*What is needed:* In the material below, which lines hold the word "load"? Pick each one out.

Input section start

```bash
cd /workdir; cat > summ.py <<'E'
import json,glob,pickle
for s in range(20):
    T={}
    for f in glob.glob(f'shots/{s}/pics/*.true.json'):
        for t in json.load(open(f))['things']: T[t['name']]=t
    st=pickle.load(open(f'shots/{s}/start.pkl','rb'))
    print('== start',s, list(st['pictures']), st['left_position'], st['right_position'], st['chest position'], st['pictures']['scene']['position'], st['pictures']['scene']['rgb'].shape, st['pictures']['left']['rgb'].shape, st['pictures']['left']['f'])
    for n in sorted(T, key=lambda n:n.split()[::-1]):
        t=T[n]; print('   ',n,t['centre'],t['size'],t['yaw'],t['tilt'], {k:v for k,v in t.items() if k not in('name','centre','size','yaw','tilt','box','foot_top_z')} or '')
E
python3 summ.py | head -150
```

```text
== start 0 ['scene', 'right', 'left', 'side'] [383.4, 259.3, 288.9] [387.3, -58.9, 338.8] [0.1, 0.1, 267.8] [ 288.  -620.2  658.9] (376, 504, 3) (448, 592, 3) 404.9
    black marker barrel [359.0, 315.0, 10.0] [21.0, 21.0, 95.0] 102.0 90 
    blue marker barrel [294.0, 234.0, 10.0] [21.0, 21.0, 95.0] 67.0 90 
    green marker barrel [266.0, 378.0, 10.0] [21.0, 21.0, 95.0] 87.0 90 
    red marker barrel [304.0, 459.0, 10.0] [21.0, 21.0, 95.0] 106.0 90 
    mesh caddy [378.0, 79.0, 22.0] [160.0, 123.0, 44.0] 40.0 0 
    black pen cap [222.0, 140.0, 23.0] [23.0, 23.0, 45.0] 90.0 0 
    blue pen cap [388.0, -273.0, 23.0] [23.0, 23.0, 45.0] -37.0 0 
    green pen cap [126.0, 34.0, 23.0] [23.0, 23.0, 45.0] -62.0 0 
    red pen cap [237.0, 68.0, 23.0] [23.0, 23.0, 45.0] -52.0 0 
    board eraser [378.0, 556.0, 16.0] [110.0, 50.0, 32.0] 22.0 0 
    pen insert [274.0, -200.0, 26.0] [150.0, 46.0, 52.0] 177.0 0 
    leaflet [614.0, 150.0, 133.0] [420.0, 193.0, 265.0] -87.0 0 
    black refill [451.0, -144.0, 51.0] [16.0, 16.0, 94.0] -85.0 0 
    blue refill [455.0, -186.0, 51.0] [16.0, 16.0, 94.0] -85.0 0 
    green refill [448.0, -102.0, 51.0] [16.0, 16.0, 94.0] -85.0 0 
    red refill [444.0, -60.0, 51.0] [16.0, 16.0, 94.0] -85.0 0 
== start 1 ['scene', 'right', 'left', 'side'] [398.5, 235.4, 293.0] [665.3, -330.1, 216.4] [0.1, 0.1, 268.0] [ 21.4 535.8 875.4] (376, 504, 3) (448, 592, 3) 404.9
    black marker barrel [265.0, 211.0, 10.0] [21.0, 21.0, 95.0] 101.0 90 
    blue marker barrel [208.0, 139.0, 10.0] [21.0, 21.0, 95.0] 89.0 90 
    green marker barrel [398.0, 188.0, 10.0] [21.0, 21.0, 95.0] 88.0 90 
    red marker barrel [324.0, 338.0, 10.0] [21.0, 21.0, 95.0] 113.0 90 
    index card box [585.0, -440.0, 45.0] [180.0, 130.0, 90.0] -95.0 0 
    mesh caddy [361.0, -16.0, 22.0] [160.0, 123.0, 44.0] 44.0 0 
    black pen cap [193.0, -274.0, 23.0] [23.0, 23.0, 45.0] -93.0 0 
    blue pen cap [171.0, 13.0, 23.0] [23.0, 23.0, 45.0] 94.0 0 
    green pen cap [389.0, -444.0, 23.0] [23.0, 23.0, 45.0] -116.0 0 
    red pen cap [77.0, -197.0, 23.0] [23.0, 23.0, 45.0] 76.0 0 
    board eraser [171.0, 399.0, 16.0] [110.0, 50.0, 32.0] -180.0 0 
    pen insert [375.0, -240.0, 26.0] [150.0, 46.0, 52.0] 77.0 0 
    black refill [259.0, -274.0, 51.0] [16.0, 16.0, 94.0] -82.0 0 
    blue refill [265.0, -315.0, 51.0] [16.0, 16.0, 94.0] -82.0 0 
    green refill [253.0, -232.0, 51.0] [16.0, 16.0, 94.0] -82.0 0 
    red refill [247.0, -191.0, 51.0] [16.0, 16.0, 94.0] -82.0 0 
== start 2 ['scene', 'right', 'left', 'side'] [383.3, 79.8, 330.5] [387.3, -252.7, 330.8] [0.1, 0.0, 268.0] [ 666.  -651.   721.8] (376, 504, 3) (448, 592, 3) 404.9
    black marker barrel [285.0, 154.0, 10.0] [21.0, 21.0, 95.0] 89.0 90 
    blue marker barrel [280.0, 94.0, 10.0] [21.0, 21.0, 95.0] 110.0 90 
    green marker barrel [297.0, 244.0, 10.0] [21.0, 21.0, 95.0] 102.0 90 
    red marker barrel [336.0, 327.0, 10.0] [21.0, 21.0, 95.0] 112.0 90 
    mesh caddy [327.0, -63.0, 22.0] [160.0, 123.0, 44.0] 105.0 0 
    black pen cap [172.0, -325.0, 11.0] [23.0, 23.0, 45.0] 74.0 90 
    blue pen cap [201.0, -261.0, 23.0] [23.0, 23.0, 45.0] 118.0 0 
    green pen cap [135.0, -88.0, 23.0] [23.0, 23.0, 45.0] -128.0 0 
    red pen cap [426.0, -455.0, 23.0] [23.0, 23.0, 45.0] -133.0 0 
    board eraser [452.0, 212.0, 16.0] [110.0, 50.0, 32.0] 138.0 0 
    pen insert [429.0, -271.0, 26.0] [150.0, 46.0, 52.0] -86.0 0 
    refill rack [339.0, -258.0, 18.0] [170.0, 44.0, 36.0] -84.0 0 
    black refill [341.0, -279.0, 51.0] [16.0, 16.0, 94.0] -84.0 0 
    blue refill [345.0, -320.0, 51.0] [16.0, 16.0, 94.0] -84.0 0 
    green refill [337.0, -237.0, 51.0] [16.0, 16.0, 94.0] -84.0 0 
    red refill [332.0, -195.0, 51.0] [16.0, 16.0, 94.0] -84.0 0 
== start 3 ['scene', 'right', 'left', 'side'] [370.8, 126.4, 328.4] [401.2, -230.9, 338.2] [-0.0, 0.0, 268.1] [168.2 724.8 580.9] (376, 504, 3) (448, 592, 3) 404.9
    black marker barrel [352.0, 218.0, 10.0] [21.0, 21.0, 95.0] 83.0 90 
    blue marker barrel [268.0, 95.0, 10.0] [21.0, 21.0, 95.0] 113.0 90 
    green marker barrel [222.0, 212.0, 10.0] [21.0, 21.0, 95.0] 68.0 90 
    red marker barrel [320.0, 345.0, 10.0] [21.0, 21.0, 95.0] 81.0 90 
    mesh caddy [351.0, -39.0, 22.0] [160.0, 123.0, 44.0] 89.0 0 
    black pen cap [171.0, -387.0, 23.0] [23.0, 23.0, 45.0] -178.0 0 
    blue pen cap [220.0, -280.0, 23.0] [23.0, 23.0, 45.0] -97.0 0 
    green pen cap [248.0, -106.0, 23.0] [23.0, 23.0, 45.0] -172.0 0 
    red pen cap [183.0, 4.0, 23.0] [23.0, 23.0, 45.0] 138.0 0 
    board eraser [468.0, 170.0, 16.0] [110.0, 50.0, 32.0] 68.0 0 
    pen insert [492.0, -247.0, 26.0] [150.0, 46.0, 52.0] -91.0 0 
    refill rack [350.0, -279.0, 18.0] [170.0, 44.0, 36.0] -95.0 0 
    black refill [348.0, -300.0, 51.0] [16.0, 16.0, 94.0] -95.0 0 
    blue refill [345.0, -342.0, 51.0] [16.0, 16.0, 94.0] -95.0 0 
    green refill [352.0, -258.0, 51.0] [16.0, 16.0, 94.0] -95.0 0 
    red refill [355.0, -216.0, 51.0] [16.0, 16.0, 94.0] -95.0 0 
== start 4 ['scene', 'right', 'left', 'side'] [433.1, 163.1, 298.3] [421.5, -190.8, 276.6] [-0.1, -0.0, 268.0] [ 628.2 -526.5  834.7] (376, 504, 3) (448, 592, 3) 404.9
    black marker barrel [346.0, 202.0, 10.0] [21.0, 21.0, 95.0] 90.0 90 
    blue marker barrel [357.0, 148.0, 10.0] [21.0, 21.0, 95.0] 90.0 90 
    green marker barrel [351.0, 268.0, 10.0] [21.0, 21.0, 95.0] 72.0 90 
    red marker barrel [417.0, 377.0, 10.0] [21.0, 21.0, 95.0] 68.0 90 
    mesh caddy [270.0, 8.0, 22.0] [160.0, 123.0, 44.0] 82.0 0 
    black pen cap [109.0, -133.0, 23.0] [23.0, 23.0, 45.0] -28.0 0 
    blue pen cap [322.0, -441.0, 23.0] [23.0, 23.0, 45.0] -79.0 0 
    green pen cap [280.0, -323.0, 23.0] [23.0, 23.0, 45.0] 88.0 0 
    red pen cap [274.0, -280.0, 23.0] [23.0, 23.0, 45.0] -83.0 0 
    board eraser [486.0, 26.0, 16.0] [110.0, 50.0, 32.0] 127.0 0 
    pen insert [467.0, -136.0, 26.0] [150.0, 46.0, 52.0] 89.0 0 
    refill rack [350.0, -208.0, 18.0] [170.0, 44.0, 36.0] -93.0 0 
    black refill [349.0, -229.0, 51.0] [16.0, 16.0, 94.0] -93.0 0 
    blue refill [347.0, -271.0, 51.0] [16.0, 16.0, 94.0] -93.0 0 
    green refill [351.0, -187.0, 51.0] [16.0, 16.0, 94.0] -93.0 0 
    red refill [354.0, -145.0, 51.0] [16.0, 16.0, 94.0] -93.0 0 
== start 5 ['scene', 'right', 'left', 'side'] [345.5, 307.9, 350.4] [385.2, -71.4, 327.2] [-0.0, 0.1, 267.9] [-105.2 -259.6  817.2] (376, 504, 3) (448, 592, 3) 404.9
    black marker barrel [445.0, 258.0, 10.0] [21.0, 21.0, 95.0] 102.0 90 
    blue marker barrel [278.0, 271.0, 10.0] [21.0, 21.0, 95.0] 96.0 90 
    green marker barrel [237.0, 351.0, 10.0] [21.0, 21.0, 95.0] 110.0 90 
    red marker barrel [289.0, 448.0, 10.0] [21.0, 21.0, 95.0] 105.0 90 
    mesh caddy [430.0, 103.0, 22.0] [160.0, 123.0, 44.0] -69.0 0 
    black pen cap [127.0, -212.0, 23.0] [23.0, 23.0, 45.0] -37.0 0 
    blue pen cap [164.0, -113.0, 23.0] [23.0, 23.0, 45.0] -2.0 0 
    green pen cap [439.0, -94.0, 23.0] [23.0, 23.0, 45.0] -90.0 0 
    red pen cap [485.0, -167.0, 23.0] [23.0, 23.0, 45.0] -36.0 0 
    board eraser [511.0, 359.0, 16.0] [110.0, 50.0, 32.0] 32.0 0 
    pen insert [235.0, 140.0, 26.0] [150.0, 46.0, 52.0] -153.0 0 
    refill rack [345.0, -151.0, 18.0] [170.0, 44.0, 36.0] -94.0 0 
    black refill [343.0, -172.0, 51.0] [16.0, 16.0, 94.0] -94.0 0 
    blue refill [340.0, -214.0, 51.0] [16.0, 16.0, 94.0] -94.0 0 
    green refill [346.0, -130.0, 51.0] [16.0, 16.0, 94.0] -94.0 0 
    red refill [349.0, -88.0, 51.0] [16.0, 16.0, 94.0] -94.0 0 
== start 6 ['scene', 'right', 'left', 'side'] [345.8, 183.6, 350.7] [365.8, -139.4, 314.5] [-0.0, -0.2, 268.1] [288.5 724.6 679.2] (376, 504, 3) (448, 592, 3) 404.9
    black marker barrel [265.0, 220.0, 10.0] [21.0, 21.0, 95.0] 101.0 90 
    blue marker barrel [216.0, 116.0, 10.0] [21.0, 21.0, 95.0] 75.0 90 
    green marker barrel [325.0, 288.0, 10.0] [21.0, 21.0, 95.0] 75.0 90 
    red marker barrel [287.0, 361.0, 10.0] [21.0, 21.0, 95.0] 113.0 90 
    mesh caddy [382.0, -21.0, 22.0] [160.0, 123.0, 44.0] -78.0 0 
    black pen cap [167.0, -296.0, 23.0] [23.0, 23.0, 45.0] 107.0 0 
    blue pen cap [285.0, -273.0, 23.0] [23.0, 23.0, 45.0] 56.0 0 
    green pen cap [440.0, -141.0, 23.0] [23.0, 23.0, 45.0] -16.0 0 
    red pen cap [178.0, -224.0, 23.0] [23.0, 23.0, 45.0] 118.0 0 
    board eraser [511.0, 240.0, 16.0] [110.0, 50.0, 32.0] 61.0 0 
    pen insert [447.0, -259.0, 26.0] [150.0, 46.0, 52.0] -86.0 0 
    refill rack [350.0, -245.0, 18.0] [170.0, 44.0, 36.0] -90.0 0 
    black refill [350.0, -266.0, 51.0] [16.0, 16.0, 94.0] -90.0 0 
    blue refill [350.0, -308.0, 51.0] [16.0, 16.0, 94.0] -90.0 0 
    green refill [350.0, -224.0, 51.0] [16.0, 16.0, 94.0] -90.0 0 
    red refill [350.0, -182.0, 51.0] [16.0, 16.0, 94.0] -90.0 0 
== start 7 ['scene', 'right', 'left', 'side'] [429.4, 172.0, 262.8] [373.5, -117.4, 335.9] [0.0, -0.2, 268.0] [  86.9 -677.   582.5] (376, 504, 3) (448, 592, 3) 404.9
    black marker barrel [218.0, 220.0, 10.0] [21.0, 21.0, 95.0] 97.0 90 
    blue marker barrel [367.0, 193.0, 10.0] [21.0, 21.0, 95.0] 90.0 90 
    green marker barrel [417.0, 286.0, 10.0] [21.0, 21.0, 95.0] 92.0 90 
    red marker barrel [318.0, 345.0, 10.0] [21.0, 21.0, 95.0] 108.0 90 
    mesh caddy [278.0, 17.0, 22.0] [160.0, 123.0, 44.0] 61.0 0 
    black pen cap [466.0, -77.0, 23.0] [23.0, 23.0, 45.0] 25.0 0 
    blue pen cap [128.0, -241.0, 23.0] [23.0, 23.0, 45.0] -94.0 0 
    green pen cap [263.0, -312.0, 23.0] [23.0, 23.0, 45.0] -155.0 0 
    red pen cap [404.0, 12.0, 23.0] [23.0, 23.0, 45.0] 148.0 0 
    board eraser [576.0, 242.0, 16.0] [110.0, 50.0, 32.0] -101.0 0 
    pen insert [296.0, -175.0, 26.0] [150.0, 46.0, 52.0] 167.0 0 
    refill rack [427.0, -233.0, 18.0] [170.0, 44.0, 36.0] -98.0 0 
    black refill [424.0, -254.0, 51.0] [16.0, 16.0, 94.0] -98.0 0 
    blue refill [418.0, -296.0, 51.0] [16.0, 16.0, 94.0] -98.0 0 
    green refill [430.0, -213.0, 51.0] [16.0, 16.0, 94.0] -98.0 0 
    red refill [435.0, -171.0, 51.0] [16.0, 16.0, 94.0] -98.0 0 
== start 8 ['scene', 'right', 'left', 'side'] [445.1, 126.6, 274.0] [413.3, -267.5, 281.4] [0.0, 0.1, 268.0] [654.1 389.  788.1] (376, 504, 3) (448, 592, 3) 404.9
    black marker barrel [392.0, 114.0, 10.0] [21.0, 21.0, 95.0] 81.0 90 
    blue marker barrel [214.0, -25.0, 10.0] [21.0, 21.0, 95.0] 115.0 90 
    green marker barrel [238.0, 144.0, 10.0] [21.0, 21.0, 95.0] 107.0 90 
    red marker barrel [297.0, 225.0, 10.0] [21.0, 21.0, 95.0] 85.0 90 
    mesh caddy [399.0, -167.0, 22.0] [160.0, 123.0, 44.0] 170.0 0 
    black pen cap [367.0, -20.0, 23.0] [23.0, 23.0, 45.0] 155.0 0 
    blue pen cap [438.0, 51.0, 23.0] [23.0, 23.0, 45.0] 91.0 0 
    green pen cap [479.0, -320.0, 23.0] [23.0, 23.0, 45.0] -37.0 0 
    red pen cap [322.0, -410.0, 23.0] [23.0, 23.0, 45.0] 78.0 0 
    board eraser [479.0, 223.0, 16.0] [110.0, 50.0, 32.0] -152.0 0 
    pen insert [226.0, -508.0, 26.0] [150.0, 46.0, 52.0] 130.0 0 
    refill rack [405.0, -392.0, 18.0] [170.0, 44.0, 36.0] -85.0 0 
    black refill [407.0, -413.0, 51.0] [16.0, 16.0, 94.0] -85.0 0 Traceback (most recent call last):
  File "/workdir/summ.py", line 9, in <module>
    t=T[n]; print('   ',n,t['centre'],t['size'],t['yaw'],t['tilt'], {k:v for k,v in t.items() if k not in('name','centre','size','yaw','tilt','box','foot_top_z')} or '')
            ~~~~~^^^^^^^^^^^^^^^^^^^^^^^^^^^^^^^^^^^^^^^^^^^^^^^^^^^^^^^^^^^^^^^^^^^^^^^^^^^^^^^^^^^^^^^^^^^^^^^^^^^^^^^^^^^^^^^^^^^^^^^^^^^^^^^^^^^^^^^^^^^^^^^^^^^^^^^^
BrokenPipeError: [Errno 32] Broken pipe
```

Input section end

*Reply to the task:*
        for t in json.load(open(f))['things']: T[t['name']]=t
    st=pickle.load(open(f'shots/{s}/start.pkl','rb'))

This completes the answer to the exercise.